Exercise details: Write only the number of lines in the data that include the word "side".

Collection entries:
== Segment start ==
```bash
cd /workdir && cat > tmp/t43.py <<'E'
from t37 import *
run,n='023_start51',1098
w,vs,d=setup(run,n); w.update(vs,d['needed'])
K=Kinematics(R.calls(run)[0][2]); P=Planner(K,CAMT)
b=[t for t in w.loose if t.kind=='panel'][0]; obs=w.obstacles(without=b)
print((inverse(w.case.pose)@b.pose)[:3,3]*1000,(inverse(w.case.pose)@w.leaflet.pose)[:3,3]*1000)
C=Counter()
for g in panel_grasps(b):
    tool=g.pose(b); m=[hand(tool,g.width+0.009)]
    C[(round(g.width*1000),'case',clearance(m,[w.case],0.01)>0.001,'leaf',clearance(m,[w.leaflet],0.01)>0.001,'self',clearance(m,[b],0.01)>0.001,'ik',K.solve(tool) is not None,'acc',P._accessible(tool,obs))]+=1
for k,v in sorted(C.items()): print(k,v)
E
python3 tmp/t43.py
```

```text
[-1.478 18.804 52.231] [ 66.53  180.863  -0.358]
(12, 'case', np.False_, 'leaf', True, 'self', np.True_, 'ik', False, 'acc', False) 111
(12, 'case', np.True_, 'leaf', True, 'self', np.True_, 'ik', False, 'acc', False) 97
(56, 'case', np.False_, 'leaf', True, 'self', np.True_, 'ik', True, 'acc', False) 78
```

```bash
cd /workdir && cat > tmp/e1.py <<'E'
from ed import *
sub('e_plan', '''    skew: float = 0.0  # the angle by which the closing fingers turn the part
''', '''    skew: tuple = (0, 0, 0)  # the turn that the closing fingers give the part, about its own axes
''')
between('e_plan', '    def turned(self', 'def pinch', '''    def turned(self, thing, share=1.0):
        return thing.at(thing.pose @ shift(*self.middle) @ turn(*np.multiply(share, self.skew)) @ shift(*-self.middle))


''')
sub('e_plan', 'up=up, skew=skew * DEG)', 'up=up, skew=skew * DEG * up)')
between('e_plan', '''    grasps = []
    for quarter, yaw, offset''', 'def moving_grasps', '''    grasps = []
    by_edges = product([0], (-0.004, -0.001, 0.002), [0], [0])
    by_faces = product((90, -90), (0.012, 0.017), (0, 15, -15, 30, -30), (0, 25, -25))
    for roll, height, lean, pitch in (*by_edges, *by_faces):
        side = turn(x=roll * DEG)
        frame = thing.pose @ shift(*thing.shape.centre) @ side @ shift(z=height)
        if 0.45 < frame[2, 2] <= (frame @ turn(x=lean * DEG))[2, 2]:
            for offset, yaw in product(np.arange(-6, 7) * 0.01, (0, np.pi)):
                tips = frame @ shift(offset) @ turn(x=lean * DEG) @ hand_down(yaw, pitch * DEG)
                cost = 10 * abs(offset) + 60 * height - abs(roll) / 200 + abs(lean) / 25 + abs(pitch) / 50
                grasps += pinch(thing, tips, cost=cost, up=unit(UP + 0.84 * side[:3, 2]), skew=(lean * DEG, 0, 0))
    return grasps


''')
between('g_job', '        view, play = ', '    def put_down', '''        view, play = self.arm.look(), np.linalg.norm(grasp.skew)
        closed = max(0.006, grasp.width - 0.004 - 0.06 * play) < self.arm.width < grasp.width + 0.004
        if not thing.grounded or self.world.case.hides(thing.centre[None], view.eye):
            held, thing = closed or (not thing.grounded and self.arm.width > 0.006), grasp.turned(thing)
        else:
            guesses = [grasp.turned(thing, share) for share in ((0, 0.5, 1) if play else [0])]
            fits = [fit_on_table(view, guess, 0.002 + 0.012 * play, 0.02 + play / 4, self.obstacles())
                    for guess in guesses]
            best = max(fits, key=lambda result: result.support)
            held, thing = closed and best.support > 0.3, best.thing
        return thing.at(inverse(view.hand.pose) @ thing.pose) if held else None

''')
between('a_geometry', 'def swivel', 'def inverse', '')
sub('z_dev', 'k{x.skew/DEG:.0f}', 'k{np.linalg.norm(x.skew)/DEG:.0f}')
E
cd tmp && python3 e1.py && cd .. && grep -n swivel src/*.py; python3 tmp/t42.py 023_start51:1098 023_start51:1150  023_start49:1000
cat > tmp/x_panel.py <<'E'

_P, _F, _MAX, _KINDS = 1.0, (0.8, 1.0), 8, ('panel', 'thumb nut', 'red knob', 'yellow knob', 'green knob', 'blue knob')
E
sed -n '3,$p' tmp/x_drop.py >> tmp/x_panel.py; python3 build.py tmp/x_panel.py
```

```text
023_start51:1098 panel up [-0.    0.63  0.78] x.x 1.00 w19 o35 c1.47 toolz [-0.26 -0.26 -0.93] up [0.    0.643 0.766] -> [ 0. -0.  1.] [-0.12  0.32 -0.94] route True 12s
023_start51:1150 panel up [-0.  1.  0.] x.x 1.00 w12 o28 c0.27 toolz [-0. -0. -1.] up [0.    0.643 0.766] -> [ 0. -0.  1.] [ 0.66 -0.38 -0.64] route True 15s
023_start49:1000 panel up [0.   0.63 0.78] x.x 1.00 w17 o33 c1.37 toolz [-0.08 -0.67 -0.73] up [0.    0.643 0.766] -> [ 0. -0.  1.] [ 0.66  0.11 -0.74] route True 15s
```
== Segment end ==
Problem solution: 3